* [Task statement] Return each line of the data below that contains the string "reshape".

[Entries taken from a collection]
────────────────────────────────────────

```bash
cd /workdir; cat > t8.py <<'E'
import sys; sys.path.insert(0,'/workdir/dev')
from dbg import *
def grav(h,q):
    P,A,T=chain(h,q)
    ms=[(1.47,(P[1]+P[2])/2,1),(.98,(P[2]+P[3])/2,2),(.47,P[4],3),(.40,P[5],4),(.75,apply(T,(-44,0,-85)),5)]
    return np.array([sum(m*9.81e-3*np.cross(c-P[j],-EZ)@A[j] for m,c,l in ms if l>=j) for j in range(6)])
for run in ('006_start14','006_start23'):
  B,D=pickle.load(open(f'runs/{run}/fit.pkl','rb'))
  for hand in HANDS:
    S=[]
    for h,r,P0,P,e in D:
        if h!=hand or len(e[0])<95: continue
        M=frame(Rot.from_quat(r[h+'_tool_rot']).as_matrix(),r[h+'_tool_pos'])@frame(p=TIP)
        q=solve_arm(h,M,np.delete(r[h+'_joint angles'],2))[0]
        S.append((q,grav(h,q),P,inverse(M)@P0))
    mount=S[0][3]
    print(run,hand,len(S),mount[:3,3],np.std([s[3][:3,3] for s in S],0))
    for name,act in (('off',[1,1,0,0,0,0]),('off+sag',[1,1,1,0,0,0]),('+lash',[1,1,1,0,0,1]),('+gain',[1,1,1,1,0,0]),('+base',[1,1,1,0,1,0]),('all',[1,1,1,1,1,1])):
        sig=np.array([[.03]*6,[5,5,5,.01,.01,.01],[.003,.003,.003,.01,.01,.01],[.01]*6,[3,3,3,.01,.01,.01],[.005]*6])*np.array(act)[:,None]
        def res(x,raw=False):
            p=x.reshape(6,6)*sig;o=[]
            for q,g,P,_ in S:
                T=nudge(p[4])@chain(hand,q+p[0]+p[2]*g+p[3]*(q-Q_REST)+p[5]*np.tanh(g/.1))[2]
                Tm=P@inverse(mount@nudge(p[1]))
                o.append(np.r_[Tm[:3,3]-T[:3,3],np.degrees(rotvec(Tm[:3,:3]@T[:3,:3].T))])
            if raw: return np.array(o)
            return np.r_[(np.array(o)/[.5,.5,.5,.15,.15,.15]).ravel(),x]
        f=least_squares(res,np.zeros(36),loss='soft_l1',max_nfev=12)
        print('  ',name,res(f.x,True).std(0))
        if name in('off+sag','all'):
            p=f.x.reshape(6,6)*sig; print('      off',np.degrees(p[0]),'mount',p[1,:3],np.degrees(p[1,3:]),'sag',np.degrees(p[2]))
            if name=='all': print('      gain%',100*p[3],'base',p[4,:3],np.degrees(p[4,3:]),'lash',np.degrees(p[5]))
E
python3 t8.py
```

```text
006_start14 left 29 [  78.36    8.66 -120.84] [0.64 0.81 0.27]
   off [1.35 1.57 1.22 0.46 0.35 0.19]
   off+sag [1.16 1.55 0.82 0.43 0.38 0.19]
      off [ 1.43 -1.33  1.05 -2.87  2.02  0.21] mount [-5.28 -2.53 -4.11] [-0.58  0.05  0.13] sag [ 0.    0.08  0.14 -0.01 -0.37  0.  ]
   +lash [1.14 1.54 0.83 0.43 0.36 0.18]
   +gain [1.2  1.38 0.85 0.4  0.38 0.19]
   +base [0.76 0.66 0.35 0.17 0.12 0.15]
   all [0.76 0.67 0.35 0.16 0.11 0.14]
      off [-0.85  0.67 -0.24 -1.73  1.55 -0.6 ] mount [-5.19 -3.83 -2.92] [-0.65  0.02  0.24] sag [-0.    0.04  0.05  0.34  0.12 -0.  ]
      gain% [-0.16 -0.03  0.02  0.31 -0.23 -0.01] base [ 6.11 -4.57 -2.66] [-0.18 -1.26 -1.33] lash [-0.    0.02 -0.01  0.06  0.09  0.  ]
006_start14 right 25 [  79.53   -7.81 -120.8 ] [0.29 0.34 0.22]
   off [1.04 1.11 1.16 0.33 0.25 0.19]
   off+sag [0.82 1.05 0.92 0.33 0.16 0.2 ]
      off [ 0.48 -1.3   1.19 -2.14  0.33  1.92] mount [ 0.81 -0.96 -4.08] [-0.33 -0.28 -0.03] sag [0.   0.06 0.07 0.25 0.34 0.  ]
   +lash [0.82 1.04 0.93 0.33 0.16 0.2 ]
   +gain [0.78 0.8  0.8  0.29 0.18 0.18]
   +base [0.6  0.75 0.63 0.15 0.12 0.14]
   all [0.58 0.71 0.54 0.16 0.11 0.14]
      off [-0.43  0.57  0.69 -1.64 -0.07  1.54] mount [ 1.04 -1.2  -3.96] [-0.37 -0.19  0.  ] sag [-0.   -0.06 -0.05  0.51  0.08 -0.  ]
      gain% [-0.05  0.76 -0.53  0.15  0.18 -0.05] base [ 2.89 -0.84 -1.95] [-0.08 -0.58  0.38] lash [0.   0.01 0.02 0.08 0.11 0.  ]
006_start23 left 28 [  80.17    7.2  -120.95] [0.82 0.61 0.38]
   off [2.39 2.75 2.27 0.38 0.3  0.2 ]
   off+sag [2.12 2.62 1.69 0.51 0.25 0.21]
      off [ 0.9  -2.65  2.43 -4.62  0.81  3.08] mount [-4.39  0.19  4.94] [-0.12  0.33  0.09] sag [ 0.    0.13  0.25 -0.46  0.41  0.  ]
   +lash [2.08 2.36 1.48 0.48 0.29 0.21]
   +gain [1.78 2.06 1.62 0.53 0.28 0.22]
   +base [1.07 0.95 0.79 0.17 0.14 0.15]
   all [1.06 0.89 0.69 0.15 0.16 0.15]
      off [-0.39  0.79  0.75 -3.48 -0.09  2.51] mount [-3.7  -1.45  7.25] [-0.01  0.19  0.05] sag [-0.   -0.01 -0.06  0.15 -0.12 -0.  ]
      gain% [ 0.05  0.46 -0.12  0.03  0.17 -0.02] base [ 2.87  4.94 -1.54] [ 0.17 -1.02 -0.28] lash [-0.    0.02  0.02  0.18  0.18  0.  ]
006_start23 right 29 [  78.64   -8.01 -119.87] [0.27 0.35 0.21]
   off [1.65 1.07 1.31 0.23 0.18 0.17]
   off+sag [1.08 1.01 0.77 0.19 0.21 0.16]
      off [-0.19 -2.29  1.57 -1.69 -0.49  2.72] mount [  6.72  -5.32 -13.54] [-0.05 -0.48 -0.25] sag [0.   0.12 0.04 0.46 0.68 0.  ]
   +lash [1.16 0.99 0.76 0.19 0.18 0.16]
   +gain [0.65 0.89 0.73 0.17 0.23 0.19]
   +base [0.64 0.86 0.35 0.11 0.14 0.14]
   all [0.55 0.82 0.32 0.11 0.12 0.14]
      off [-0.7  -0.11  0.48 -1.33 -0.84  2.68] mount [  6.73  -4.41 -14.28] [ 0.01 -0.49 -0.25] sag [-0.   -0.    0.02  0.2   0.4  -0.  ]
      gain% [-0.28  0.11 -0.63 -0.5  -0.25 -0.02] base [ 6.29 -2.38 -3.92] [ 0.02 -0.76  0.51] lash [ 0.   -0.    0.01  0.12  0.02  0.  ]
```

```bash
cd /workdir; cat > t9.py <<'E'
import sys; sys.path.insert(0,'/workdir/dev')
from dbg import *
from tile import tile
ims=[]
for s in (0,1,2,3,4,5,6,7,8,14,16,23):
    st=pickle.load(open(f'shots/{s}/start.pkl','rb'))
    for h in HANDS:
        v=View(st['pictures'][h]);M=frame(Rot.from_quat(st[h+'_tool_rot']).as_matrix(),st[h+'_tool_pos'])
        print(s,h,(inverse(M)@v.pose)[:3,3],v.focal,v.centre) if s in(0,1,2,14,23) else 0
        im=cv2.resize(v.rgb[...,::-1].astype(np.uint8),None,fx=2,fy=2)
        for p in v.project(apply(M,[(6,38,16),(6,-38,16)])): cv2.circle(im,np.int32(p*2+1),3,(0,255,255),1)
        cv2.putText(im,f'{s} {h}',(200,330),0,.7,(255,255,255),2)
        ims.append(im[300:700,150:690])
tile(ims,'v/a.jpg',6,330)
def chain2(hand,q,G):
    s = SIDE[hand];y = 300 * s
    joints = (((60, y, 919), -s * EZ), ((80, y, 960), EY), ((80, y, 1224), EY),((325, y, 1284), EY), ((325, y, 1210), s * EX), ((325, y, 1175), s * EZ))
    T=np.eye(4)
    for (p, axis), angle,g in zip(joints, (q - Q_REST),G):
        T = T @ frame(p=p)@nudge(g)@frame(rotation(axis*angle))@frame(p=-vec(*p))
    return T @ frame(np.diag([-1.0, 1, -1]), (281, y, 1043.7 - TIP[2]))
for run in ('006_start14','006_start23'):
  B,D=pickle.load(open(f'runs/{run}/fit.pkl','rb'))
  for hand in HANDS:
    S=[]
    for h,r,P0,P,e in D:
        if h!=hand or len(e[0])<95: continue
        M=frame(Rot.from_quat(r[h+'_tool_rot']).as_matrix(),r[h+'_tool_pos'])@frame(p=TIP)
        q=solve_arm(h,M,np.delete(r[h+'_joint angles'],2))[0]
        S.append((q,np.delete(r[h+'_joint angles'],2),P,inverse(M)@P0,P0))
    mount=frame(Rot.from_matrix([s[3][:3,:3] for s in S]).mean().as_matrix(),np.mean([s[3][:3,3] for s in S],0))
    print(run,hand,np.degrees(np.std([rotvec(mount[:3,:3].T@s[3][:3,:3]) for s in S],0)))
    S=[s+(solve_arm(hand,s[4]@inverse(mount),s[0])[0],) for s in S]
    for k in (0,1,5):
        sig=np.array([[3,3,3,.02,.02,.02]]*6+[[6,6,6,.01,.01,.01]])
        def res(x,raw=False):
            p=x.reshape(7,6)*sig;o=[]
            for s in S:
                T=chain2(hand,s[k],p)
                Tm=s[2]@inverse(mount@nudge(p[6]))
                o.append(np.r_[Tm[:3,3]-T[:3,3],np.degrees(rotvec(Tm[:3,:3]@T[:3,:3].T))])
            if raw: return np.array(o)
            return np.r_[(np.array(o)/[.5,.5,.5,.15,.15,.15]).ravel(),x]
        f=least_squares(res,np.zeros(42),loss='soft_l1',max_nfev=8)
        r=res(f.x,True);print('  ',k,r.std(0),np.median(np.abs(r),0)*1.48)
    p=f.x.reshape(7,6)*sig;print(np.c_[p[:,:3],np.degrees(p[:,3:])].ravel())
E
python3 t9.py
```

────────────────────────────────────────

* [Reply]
            p=x.reshape(6,6)*sig;o=[]
            p=f.x.reshape(6,6)*sig; print('      off',np.degrees(p[0]),'mount',p[1,:3],np.degrees(p[1,3:]),'sag',np.degrees(p[2]))
            p=x.reshape(7,6)*sig;o=[]
    p=f.x.reshape(7,6)*sig;print(np.c_[p[:,:3],np.degrees(p[:,3:])].ravel())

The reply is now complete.